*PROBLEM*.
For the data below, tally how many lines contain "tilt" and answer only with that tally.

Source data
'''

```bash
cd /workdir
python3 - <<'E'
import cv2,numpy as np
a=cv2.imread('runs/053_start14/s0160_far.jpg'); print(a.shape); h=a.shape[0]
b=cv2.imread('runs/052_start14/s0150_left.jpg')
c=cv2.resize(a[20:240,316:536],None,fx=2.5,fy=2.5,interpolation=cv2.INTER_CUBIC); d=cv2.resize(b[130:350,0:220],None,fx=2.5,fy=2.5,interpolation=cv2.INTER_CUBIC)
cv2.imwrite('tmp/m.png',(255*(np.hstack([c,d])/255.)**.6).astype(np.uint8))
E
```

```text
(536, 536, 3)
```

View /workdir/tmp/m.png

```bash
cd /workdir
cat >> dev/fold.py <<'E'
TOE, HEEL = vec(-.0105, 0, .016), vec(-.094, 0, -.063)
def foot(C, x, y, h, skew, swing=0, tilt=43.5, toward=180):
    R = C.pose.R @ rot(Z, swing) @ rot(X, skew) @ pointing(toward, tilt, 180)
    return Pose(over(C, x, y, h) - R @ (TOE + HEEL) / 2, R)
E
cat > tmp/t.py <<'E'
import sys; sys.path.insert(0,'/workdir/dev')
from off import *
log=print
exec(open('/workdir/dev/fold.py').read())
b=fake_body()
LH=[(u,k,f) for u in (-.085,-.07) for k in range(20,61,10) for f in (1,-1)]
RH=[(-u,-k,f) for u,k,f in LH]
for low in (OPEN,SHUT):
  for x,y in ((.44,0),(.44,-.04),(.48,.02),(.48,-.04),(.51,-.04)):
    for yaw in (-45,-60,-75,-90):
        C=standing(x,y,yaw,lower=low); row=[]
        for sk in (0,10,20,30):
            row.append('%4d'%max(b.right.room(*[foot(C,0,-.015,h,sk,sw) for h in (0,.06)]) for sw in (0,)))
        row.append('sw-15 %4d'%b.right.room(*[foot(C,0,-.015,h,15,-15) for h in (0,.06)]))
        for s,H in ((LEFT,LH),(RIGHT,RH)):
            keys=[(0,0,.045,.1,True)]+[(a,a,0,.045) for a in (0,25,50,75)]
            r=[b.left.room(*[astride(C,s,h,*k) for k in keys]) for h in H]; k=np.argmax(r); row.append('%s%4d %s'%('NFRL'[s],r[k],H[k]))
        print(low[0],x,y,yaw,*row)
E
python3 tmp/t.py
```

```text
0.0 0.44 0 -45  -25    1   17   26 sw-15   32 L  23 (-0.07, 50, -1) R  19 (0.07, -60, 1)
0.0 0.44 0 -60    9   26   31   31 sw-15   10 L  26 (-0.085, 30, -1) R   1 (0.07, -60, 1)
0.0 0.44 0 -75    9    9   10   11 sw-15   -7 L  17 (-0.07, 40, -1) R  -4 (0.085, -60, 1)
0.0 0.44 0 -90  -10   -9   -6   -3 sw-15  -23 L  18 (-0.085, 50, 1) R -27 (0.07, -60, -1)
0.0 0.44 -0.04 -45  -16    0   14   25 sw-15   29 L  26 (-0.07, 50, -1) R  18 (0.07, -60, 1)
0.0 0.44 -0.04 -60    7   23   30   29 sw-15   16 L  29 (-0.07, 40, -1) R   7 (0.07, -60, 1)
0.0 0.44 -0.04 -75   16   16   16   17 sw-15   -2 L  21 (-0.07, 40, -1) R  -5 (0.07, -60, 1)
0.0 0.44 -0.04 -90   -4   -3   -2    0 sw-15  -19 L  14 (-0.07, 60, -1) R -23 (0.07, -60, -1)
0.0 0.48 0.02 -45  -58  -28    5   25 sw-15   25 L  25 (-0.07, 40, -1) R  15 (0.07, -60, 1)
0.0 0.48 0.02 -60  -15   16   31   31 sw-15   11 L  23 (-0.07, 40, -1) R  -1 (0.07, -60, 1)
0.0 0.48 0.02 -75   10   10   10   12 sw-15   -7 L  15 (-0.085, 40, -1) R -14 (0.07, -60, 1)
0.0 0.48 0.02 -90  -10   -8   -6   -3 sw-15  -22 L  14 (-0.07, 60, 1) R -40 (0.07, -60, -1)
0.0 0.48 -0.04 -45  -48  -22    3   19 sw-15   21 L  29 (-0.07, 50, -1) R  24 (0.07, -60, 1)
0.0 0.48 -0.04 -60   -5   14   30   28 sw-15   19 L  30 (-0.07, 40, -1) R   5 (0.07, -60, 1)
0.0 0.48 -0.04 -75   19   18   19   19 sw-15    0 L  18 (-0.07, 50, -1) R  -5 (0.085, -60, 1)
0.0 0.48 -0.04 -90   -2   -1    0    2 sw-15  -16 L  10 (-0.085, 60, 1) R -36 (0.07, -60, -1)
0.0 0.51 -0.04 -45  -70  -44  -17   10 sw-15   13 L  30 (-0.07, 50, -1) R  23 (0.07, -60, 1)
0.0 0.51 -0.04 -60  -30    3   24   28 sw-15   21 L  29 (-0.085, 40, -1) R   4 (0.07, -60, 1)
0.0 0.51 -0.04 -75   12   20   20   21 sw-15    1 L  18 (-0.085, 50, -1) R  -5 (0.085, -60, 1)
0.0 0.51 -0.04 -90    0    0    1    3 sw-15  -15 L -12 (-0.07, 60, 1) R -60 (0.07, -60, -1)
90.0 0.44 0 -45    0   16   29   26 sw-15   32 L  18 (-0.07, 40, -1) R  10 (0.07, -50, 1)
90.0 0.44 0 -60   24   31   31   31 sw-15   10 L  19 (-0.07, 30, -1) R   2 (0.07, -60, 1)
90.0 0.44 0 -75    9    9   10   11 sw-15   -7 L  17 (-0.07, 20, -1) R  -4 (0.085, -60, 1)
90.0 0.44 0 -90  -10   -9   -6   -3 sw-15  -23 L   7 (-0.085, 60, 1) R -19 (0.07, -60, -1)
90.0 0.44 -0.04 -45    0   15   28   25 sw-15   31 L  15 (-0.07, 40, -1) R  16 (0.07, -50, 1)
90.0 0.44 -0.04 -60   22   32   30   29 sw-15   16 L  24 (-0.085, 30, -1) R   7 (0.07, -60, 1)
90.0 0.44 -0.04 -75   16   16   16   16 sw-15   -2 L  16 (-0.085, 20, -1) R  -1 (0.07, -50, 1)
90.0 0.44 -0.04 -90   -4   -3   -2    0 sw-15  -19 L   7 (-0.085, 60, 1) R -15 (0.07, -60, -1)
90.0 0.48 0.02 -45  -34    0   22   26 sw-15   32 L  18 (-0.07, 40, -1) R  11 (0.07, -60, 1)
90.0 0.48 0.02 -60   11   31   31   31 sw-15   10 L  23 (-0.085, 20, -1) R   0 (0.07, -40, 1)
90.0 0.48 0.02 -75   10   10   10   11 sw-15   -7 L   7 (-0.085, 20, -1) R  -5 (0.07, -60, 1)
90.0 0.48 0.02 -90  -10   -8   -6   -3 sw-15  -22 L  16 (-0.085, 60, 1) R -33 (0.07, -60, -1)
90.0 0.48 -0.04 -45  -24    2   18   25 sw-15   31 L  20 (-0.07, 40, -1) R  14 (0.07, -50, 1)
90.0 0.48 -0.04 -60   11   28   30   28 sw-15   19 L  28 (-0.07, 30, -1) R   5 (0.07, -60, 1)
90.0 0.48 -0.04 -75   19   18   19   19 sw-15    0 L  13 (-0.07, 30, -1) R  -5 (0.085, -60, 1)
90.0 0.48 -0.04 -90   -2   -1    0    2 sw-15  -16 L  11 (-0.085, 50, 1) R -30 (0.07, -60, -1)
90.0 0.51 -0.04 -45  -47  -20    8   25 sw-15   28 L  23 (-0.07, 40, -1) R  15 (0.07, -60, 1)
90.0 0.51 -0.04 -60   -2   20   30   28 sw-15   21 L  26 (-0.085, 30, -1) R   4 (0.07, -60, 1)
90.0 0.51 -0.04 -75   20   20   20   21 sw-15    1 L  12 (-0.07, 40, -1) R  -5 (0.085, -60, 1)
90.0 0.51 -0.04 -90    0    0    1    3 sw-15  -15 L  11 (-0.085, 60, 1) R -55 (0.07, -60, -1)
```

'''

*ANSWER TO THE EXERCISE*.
2